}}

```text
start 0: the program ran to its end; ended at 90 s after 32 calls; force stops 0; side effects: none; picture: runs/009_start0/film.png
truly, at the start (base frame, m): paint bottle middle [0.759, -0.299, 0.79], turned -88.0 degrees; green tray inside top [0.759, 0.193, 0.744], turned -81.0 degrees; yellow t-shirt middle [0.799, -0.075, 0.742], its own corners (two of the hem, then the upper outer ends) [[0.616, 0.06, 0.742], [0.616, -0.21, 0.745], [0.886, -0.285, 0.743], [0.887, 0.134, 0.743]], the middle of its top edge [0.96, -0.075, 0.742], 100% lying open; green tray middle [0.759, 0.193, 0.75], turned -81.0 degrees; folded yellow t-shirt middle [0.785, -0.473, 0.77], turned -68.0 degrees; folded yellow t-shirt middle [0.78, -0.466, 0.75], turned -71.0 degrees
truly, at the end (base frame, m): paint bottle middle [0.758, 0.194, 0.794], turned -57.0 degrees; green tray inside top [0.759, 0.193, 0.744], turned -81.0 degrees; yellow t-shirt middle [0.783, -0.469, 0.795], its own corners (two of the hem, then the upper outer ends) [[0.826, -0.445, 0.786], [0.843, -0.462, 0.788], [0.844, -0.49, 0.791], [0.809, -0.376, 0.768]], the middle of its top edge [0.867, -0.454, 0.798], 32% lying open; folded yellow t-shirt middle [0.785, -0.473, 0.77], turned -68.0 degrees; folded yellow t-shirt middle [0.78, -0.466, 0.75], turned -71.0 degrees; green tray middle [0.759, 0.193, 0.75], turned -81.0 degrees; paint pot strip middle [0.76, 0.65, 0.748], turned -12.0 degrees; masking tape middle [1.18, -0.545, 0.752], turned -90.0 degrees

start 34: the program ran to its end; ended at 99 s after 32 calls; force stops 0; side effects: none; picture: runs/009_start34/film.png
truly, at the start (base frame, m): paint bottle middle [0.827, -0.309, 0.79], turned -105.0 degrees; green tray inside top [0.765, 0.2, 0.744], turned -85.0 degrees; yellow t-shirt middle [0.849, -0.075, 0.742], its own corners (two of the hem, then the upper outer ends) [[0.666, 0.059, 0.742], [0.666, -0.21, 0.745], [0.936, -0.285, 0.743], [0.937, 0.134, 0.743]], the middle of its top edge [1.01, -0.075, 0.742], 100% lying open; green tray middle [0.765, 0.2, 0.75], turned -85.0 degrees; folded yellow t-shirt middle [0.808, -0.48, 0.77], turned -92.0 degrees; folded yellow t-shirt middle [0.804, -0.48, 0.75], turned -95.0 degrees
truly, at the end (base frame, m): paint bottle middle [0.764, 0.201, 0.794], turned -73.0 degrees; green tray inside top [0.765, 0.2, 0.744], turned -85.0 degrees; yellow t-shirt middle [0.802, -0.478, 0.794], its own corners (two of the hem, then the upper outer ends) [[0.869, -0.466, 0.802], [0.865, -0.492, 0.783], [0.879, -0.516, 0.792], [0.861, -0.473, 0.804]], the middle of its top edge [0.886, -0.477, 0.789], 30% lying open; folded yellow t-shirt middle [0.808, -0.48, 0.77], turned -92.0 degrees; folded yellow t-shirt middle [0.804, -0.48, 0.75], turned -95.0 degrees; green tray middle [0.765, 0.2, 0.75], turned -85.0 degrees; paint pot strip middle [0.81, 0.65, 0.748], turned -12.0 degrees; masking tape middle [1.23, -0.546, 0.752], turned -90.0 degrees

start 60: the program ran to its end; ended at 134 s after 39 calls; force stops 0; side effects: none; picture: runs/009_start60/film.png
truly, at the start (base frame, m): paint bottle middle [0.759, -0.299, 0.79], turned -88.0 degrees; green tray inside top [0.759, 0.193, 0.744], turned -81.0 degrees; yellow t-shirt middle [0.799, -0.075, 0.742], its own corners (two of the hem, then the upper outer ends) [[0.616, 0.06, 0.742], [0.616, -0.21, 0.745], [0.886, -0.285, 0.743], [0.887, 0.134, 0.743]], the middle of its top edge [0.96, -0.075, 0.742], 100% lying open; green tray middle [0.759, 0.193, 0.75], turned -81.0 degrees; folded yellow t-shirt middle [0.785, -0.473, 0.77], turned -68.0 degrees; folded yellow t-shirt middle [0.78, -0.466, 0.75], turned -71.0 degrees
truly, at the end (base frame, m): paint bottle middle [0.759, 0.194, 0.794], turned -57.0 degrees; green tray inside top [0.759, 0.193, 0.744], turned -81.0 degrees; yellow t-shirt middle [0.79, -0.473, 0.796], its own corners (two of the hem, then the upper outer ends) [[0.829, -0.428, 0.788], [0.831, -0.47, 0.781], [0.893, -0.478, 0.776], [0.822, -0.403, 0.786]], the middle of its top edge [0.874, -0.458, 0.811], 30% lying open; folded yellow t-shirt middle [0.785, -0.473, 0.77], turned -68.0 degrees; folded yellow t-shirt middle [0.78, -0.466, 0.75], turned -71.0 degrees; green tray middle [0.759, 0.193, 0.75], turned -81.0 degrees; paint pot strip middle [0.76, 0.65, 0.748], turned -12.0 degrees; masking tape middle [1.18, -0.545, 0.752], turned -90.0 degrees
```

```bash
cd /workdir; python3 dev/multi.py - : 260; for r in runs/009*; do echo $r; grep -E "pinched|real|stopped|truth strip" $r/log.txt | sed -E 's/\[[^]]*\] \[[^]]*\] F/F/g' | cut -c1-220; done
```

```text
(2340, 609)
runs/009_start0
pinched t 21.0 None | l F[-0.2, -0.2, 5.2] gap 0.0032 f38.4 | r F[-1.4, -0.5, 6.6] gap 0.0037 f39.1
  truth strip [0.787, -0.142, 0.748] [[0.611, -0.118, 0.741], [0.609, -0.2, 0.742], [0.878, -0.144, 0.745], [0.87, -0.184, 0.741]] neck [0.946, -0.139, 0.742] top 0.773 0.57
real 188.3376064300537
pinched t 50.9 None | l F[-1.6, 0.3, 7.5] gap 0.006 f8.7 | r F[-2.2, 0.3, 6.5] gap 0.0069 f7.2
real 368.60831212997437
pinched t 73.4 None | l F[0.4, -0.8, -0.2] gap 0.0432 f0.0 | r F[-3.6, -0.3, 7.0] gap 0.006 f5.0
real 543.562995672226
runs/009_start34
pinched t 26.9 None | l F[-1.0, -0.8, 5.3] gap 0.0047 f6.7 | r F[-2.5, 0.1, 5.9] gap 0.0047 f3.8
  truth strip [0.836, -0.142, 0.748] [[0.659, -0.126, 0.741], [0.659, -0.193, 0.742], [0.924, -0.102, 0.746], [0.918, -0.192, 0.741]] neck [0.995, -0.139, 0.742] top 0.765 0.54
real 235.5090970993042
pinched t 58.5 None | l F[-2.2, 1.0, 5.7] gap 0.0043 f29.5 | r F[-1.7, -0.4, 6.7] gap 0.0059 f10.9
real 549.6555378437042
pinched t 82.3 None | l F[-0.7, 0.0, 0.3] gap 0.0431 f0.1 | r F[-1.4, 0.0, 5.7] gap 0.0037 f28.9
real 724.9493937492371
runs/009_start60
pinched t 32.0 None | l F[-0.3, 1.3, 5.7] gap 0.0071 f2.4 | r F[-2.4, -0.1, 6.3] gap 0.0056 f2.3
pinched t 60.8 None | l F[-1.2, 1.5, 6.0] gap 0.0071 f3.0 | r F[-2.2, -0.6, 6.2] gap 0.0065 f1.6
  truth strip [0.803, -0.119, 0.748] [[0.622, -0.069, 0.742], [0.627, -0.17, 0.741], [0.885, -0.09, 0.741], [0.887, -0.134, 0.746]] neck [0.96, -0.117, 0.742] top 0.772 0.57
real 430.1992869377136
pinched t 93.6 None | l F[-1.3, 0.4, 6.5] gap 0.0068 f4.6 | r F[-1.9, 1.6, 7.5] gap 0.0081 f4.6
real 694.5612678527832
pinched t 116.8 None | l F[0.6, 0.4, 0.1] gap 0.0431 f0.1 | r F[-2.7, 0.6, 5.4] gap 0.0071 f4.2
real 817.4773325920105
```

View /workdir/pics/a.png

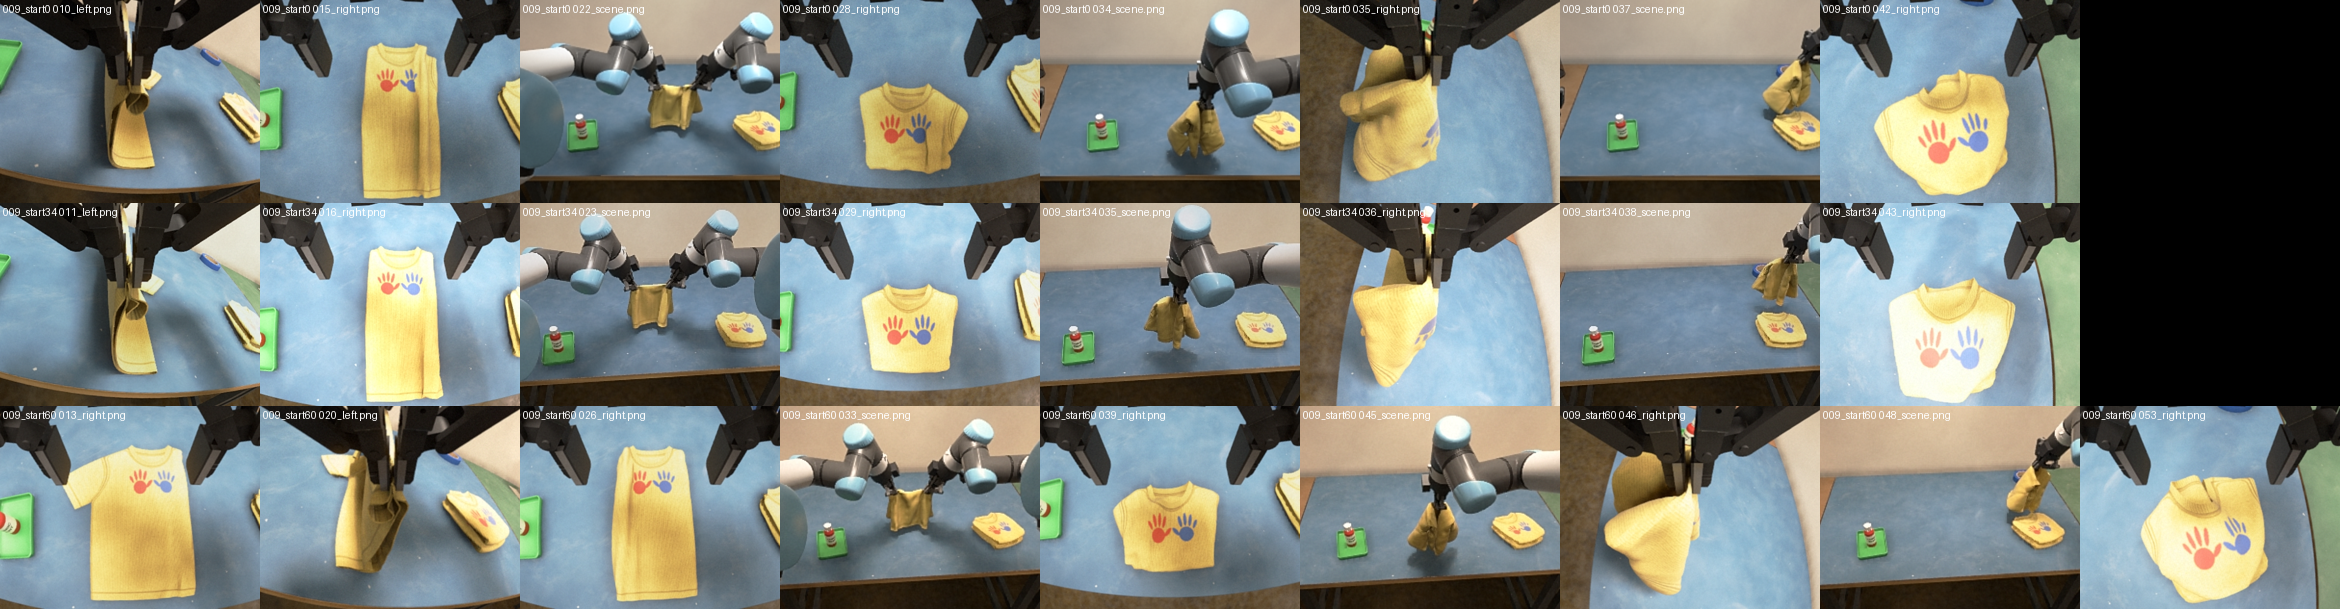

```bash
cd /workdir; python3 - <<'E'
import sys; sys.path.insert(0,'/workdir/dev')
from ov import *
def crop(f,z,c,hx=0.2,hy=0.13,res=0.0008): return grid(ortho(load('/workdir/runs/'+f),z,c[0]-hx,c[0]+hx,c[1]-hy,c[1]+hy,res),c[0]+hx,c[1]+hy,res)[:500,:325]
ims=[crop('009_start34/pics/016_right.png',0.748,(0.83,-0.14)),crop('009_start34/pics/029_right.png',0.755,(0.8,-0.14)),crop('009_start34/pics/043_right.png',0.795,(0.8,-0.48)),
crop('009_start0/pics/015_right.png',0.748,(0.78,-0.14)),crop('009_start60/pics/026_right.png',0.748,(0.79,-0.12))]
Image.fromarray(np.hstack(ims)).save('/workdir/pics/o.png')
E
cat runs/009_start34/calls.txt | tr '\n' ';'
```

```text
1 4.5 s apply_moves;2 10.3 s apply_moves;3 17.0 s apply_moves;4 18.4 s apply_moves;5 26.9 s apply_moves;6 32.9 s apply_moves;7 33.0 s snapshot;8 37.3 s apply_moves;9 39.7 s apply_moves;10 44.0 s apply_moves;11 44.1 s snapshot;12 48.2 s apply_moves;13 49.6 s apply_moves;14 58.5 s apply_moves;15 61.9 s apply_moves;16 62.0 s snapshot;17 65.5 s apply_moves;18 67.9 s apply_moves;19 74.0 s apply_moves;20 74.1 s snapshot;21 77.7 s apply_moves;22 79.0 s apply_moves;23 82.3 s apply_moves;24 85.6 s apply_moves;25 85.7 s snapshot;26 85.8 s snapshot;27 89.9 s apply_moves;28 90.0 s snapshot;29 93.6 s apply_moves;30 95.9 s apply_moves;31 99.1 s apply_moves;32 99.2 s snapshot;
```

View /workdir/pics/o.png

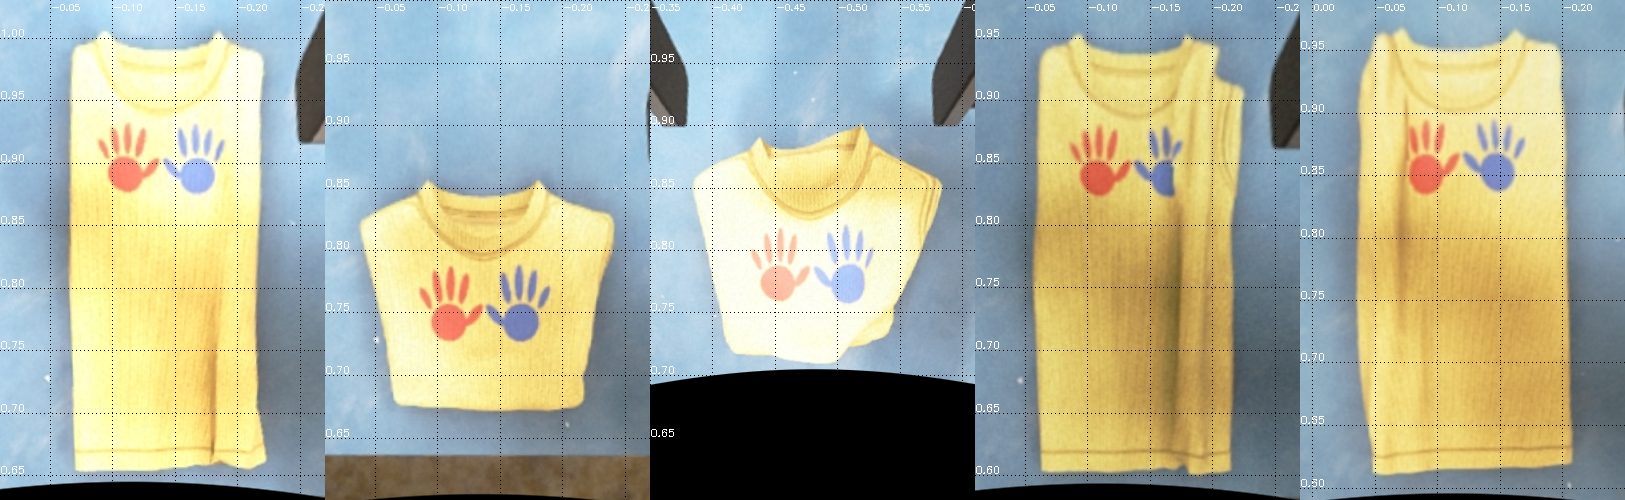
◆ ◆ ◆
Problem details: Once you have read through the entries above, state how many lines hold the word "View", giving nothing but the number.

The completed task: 2